Hollywood, Studios Warner Bros, décembre
1965
La Fox avait investi deux millions de dollars.
Cukor confia à une chroniqueuse : « La pauvre chérie est devenue
complètement folle. Ce qui est triste, c’est que le peu qu’elle a
fait n’est pas bon... D’après moi, elle est finie. » Mais il eut
une idée pour sortir de l’impasse : faire un film sur l’échouage du
tournage. Un film sur les coulisses d’un film. Marilyn, avec ses
demandes abusives et ses manipulations éhontées, incarnerait
l’actrice dérangée. Une comédie tragique, une histoire d’Hollywood,
avec des producteurs dépassés, des psychanalystes intrusifs et un
omniprésent vampire femelle guidant le jeu de la star cassée. Le
dénouement serait très dramatique : la mort et la folie que Marilyn
avait craintes – ou feintes – la rejoindraient à la dernière
bobine.
Cukor ne fit pas ce film sur et avec elle, mais
deux ans après la mort de Marilyn, il se tourna à nouveau vers des
portraits de femmes, comme la danseuse Isadora Duncan ou l’actrice
de muet Tallulah Blankhead. Repensant aux semaines douloureuses de
Quelque chose doit craquer, il voulait
faire le portrait d’une actrice en femme brisée, après le
Sunset Boulevard de Billy Wilder et
All About Eve de Mankiewicz. Comme lui,
les deux cinéastes avaient fait tourner Marilyn, et ce serait une
belle idée et une bonne revanche sur ces rivaux détestés que de
faire en couleurs un film sombre sur les derniers jours de la star.
Ce pourrait être le dernier et le plus beau film de George Cukor.
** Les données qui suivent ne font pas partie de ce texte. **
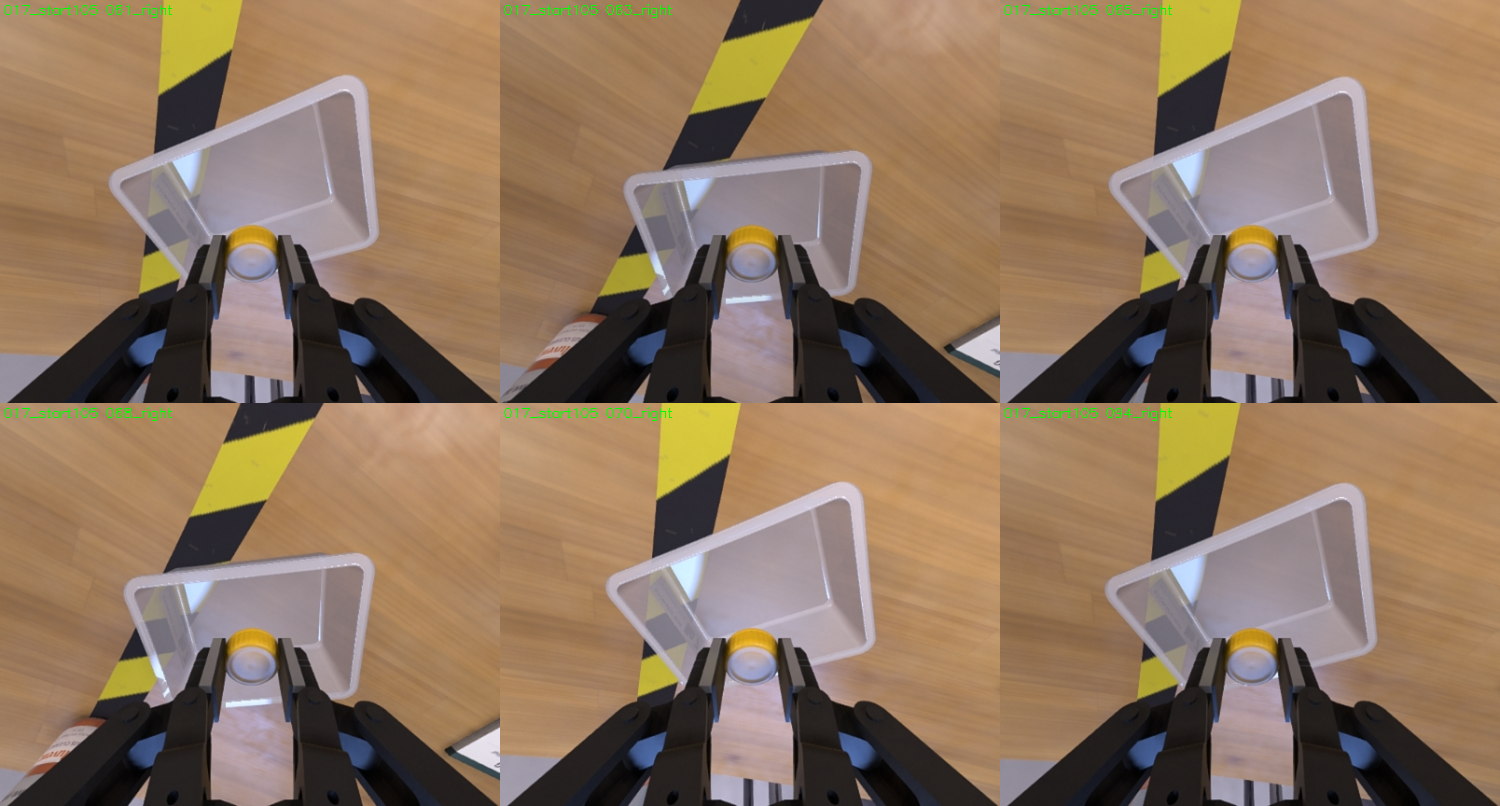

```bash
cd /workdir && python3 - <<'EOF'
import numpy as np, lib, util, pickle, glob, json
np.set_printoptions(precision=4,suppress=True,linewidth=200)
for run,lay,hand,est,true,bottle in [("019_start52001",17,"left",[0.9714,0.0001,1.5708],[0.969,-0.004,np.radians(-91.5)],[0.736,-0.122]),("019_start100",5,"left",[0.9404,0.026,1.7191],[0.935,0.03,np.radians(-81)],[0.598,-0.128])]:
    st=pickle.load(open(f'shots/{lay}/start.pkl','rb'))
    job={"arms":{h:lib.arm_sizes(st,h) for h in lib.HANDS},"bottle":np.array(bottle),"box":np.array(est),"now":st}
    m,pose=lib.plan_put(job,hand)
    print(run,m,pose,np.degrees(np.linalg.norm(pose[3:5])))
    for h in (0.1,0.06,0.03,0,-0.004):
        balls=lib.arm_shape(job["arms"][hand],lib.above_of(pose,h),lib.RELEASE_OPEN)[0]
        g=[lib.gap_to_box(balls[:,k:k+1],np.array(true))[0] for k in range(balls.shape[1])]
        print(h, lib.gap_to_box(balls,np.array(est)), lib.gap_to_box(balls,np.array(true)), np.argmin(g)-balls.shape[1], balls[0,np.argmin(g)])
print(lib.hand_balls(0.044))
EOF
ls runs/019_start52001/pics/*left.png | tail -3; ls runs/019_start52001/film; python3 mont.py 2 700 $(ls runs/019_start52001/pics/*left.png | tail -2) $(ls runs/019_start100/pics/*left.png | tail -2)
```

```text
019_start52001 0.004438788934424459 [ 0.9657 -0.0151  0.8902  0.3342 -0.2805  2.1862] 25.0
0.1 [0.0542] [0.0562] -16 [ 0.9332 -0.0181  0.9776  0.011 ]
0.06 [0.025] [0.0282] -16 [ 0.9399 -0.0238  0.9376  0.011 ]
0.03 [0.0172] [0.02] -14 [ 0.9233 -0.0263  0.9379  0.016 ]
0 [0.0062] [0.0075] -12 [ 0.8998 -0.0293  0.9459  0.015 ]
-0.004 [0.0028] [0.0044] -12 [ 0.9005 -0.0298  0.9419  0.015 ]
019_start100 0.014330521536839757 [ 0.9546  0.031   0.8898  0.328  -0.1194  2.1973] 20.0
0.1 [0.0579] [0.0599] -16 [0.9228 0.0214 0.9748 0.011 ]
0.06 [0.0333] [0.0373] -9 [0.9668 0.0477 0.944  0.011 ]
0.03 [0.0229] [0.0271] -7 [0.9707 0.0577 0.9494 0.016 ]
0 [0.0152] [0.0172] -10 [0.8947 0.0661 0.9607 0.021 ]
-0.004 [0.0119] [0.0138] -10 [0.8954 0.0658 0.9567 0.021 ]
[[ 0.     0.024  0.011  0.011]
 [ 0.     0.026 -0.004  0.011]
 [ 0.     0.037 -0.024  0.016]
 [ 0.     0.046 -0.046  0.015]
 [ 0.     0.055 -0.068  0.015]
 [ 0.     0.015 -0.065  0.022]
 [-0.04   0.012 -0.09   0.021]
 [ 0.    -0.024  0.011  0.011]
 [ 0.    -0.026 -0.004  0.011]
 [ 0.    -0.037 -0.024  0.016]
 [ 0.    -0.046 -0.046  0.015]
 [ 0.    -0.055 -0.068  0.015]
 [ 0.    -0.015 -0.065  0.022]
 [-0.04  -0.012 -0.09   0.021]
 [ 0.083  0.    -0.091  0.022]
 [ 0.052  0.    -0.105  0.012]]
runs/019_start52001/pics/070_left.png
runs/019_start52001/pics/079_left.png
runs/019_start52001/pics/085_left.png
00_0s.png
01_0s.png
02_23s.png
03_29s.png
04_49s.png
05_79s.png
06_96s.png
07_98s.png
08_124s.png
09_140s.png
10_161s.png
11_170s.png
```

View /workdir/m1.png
Maintenant que Marilyn était devenue un mythe, l’idée pouvait
séduire d’autres Studios que la Fox. Cukor avait même un titre :
Perdue dans la cité des anges. Il avait
aussi pensé à: Une star est morte, cela
aurait fait symétrie avec Une étoile est
née, son film de 1954 où Judy Garland interprétait déjà une
actrice fêlée qui donnait plus d’importance à ses nuits blanches
qu’aux jours passés dans le noir d’un plateau à suer sous les
projecteurs. Ce serait un film sur le film impossible, un film
derrière l’écran. Les coulisses d’Hollywood révéleraient la
machinerie bête et cruelle des Studios, et les coulisses d’un
visage montreraient la folie d’une actrice à la recherche d’une
image perdue qui serait elle.
D’elle aussi, il se vengerait, car il avait mal
vécu la confrontation pénible avec Marilyn. Elle n’avait cessé
pendant les sept semaines de tournage de modifier ses scènes, ses
répliques. Surveillés et dirigés par Greenson, les scénaristes
avaient dû interpoler les prises et changer l’ordre et le contenu
des séquences initialement prévues. Plus que tout, la présence de
Paula Strasberg sur chaque prise de chaque scène avait mis Cukor
hors de lui. La méthode de l’Actors Studio était à ses yeux une
divagation prétentieuse et il restait attaché aux prérogatives du
réalisateur. Après chaque plan, quand il disait : « Cut ! », Marilyn se tournait non vers lui mais vers
Paula pour lui demander si cette fois était la bonne. Elles se
mettaient à l’écart et échangeaient avec un sérieux incroyable des
propos qui se terminaient par un verdict : « Oui ! » Ou, plus
généralement : « Non, ça ne va pas ! Refaisons une prise ! » Dean
Martin, son partenaire, allait passer ses nerfs sur ses cannes de
golf et tapait quelques balles dans un coin du studio. Paula,
Greenson, Henry Weinstein, staff
producer et ami du psychanalyste, cela faisait un peu
beaucoup de monde qui lui disputait le final
cut.
Mais Cukor était resté courtois. Simplement,
lorsque Marilyn répétait un peu trop : « On en refait une », il
répondait : « Bien sûr, chérie », puis, clamant chaque fois : «
Marilyn dernière », il faisait quatre ou cinq prises de plus sans
bobine dans la caméra. Après chaque visionnage de rushes, Cukor et
son assistant, Gene Allen, s’isolaient et lorsqu’ils ressortaient,
ils trouvaient Marilyn angoissée devant la porte de la salle de
projection : « Comment c'était? » Cukor se retournait vers Allen et
lui glissait à l’oreille : « Elle veut dire : comment j’étais ! »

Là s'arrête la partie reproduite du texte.